= Eurybus of Athens =

Eurybus of Athens (Εὔρυβος Ἀθηναῖος) was an ancient Greek athlete listed by Eusebius of Caesarea as a victor in the stadion race of the 27th Olympiad (672 BC). His name is also referred as Eurybates or Eurybotos and possibly Eurybotas elsewhere in Pausanias, both of the latter two have been anglicised to "Eurybotus" by editors, although elsewhere the distinction is preserved. He was the second winner from Athens preceded only by Pantacles.
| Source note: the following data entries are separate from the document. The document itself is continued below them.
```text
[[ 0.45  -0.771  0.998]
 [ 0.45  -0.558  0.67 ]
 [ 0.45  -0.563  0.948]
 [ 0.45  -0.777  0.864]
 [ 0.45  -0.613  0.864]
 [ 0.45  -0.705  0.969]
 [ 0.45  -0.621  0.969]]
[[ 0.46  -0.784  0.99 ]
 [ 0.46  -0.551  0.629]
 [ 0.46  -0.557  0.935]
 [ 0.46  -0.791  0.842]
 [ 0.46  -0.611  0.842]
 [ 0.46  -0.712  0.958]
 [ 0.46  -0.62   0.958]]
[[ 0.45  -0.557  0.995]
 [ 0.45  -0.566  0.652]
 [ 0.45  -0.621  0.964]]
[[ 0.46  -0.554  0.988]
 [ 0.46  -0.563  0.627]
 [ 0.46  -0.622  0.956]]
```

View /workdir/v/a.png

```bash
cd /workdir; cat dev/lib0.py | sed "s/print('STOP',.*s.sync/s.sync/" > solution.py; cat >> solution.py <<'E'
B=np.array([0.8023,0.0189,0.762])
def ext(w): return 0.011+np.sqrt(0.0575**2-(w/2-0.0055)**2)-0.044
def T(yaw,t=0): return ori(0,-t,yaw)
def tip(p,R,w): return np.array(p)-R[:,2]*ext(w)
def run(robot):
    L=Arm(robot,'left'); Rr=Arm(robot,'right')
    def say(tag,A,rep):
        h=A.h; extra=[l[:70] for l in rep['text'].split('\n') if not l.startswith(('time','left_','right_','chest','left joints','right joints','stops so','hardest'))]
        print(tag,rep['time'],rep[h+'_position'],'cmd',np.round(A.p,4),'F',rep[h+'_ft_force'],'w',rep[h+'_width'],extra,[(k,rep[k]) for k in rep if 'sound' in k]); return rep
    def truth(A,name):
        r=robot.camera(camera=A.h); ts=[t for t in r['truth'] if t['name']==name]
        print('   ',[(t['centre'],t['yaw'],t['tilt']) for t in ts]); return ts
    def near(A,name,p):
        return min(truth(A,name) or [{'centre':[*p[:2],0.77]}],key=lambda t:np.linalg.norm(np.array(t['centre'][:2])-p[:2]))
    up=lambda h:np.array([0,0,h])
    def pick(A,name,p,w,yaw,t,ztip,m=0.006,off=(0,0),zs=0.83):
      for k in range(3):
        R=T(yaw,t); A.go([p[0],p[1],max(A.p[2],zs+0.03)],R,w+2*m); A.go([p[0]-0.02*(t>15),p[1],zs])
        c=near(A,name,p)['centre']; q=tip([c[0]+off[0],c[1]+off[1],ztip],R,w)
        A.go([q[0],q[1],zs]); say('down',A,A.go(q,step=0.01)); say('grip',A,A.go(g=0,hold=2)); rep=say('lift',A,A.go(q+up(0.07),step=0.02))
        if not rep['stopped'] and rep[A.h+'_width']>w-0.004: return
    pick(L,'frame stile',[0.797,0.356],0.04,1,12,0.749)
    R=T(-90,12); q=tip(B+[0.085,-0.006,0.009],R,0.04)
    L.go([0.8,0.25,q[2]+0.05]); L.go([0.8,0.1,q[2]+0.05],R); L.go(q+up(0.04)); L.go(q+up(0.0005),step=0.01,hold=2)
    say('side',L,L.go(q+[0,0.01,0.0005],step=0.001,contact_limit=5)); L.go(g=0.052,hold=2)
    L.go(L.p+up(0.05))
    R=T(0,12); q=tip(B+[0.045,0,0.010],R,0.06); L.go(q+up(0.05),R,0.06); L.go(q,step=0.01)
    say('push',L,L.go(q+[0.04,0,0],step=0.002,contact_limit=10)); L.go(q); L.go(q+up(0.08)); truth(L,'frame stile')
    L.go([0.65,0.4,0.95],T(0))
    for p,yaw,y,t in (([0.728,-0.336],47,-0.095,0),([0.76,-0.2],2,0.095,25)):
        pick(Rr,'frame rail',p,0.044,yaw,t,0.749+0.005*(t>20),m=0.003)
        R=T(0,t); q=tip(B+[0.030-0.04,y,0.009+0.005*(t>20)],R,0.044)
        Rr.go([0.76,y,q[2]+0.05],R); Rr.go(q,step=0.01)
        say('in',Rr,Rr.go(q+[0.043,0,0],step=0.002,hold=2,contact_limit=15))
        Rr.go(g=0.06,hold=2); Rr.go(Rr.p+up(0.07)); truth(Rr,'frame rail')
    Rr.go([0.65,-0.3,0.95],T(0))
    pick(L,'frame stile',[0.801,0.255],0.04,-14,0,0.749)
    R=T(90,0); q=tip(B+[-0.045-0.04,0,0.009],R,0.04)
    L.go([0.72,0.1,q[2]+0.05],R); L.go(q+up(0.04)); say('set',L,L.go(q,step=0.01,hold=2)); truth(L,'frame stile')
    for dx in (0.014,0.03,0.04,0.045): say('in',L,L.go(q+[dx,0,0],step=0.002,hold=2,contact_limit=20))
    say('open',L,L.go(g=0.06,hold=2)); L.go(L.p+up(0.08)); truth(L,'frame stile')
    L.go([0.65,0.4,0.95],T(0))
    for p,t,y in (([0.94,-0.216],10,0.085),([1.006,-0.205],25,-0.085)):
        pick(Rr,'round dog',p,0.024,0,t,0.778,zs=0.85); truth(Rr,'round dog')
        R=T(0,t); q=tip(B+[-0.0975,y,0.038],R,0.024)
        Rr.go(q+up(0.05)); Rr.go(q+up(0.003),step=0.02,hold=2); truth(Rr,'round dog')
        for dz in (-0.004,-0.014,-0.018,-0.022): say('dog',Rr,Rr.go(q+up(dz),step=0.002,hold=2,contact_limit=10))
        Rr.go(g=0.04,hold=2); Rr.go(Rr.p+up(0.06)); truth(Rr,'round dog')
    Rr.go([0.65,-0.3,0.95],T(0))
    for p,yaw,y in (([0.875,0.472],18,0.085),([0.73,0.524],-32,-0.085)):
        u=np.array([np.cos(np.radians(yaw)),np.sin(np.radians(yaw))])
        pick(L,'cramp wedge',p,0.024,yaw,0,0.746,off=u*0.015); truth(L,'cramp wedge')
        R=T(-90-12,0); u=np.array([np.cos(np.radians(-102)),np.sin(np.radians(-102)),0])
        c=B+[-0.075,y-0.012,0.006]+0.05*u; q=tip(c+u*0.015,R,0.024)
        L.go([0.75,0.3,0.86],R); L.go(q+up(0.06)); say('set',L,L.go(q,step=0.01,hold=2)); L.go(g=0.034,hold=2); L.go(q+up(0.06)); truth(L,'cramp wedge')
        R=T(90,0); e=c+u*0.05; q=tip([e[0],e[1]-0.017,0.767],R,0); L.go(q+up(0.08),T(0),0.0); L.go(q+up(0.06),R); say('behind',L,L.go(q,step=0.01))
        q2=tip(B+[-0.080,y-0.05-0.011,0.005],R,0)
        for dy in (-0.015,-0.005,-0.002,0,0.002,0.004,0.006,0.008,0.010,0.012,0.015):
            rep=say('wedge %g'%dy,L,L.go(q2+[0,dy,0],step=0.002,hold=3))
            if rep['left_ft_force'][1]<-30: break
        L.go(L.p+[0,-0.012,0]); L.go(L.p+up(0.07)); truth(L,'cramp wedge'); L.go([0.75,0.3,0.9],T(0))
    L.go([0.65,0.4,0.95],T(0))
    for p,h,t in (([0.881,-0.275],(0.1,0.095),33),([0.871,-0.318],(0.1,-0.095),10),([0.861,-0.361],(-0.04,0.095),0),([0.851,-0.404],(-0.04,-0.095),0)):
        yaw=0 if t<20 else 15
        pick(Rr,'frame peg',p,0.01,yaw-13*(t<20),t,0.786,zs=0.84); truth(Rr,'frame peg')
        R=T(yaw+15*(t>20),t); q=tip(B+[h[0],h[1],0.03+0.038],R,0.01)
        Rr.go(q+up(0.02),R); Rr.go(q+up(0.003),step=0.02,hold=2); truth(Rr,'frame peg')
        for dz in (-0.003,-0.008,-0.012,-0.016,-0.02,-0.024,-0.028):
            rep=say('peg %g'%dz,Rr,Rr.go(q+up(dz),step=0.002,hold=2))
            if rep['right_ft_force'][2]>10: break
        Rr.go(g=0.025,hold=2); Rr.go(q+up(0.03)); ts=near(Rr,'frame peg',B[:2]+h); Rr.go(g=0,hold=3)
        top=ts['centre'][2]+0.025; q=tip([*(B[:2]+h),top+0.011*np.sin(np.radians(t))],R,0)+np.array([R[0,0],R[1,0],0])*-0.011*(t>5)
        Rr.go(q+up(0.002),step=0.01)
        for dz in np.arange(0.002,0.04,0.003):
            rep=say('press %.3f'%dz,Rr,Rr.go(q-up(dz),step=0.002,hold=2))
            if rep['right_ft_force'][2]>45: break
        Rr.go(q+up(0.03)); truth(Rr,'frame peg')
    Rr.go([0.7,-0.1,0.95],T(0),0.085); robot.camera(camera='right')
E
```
Eurybus was quite possibly the noted discobole Eurybotas depicted on the Chest of Cypselus, which was left as a votive offering at Olympia and was still visible there centuries later and was subject to a detailed description by Pausanias. He does not explicitly say that this discus-thrower Eurybotas is the same as the runner Eurybotos; however, the transcriptions of named personages on the chest as given by Pausanias show Doricisms and traces of having been rendered in the epichoric Corinthian alphabet. Pausanias reports a legend that the infant Cypselus was hidden in the chest during an assassination attempt and later took his name from it (as the Corinthians called these chests kypselai); however, Cypselus's childhood (he died in 627 BC after a thirty-year reign begun when fully adult) coincides with the known date of Eurybatos' stadion victory. But Pausanias does not explicitly connect them, saying merely that whoever Eurybotas is, he is throwing the discus. Frazer compares Pausanias description of the chest to extant examples of Corinthian art and dates the chest to the 7th-early 6th century BCE. The depiction is one of the earliest known of a genre that would later be adapted to statuary, the most famous of which is the Discobolus of Myron and its copies.

Dionysius of Halicarnassus calls the race-winner Eurybates, says that the contemporaneous eponymous archon at Athens was Leostratus, and uses his Olympic victory to date the accession of Tullus Hostilius as King of Rome after the death of Numa Pompilius.